Hydrophilic drugs require transport proteins to traverse the cell membrane, and the selective expression of these membrane transporters can confer selective sensitivity to their toxic substrates. Therefore, identification of a transport gene with restricted expression on tumor cells represents an opportunity to target that transporter with a selective, toxic substrate. We previously have demonstrated that the organic cation transport gene SLC22A16 (OCT6) is highly expressed in the leukemia cell line HL-60, and its RNA levels were at least 2 orders of magnitude higher in 25 unique specimens of adult leukemic blasts than in liver, placenta and kidney, the tissues that usually have high expression of SLC22 transporters (
Gong, S. et al.
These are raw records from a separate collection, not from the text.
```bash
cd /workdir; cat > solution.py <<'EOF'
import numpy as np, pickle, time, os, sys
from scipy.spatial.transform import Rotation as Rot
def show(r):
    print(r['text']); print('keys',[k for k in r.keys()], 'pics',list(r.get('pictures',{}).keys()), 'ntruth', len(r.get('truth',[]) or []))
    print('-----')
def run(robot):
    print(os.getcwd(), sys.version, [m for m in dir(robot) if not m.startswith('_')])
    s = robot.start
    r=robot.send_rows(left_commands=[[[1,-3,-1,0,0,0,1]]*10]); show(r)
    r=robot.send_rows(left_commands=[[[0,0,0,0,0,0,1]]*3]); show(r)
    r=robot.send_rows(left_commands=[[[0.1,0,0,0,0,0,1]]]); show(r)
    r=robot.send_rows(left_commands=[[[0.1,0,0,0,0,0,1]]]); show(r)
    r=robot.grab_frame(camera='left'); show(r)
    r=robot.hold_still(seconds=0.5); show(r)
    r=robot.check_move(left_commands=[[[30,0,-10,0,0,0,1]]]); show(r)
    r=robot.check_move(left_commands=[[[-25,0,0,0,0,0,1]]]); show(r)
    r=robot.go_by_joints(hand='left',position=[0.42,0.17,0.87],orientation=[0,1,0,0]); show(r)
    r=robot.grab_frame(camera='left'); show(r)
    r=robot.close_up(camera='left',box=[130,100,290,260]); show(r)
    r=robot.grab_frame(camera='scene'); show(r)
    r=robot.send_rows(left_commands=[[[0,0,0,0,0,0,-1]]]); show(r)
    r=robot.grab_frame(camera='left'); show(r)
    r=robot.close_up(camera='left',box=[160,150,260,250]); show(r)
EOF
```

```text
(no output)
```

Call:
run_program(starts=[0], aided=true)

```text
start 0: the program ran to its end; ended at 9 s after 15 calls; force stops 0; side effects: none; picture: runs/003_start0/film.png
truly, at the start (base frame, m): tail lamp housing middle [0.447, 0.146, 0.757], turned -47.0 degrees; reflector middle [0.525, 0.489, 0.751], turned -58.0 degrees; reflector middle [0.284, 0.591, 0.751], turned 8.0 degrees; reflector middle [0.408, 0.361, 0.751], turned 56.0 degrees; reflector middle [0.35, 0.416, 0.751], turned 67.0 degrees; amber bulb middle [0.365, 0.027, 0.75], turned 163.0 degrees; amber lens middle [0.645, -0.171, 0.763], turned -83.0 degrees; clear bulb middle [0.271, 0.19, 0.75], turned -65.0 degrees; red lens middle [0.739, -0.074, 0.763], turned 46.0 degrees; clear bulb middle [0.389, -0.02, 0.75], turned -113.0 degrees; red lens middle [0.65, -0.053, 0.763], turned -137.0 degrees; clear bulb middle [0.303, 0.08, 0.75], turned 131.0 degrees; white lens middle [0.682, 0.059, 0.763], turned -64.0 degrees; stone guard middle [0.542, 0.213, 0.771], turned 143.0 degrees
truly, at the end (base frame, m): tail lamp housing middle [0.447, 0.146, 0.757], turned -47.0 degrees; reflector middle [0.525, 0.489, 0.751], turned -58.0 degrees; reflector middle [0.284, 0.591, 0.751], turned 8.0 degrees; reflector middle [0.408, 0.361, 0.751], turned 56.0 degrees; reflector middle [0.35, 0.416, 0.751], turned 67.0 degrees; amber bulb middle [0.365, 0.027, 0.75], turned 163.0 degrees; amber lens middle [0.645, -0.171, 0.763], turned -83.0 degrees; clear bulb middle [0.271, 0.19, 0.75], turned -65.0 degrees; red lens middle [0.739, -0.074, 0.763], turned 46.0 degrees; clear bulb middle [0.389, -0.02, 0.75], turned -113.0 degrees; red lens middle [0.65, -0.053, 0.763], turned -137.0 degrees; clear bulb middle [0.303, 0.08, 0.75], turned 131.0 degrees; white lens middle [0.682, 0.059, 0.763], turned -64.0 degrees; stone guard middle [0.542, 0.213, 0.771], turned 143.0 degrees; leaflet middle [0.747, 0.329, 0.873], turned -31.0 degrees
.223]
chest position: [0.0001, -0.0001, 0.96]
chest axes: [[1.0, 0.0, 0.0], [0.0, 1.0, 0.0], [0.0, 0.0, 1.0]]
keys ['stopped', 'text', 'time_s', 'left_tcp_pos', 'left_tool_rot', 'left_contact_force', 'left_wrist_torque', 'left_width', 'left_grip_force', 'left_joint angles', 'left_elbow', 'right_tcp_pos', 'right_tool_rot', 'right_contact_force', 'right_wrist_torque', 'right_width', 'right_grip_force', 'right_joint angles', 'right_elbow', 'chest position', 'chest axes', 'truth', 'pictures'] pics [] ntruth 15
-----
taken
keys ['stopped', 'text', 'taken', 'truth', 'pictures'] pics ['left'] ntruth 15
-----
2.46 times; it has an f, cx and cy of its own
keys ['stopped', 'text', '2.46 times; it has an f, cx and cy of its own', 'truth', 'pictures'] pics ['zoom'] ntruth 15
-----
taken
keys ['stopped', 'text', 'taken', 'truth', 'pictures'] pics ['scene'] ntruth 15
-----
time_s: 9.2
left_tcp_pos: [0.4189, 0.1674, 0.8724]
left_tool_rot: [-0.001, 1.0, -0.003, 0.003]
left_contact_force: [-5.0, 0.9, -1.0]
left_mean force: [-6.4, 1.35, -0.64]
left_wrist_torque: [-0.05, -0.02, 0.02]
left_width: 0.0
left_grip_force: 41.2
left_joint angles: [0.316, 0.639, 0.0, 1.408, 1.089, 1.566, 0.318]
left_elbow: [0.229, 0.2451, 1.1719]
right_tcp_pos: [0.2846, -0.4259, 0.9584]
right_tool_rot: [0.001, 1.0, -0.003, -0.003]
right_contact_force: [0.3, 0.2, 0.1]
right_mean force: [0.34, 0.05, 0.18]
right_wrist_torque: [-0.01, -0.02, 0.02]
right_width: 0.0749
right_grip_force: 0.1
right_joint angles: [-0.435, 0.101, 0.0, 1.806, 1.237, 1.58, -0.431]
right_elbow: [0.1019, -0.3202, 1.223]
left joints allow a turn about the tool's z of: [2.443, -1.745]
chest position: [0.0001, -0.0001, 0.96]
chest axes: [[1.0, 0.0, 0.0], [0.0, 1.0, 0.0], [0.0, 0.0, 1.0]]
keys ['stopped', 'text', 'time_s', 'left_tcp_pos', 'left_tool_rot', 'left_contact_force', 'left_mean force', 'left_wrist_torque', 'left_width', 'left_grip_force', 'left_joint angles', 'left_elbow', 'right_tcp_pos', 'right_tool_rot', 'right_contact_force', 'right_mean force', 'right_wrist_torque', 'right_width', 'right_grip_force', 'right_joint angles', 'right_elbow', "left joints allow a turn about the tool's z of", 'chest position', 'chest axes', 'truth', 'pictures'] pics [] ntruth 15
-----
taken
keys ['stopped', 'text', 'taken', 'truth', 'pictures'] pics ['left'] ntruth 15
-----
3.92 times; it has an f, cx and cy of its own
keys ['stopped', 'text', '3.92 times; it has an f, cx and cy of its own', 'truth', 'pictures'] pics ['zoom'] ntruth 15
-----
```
Experimental Hematology, 30, 1–8, 2002
). To determine the relevance of SLC22A16 gene expression in pediatric acute lymphoblastic leukemia (ALL), we examined its expression using an Affymetrix U133B gene expression microarray in 132 primary pediatric ALL specimens. SLC22A16 was broadly and highly expressed in these pediatric ALL primary specimens. The gene was represented by 2 probesets, with average expression levels of 922 ± 344 in one probeset and 1715 ± 857 in the other. Analysis of subgroups revealed that overall expression was highest in hyperdiploid (>50) ALL specimens (n=17), and lowest in T cell ALL (n=14). The gene with highest correlation with SLC22A16 on the U133B array was ERG (Pearson p=2.4 × 10−8; False Discovery Rate (FDR) =5.2 × 10−5), a member of the Ets family of transcription factors that are implicated in leukemogenesis. MLL gene expression correlated with SLC22A16 expression with a Pearson p=3.3 × 10−5 and FDR=0.005. Other genes of special interest in leukemia biology with significant expression correlation to SLC22A16 included LIMD1, a member of the ZYXIN family (Pearson p=2.3 × 10−6, FDR=0.001), PPAR-alpha (Pearson p=4.5 × 10−7, FDR=0.0004), and STS-1 (Pearson p=7 × 10−7, FDR=0.0005). To examine protein expression of SLC22A16 in pediatric ALL, a polyclonal antibody to SLC22A16, that recognizes a protein of expected size in HL-60 cells, demonstrated expression of this protein at a level comparable to HL-60 cells in 3 of 6 primary pediatric B-precursor ALL specimens. These results suggest that an SLC22A16 substrate plays a physiologic role in pediatric ALL, and that SLC22A16 is a new therapeutic target for pediatric ALL that could be exploited by SLC22A16-specific toxins and antibodies.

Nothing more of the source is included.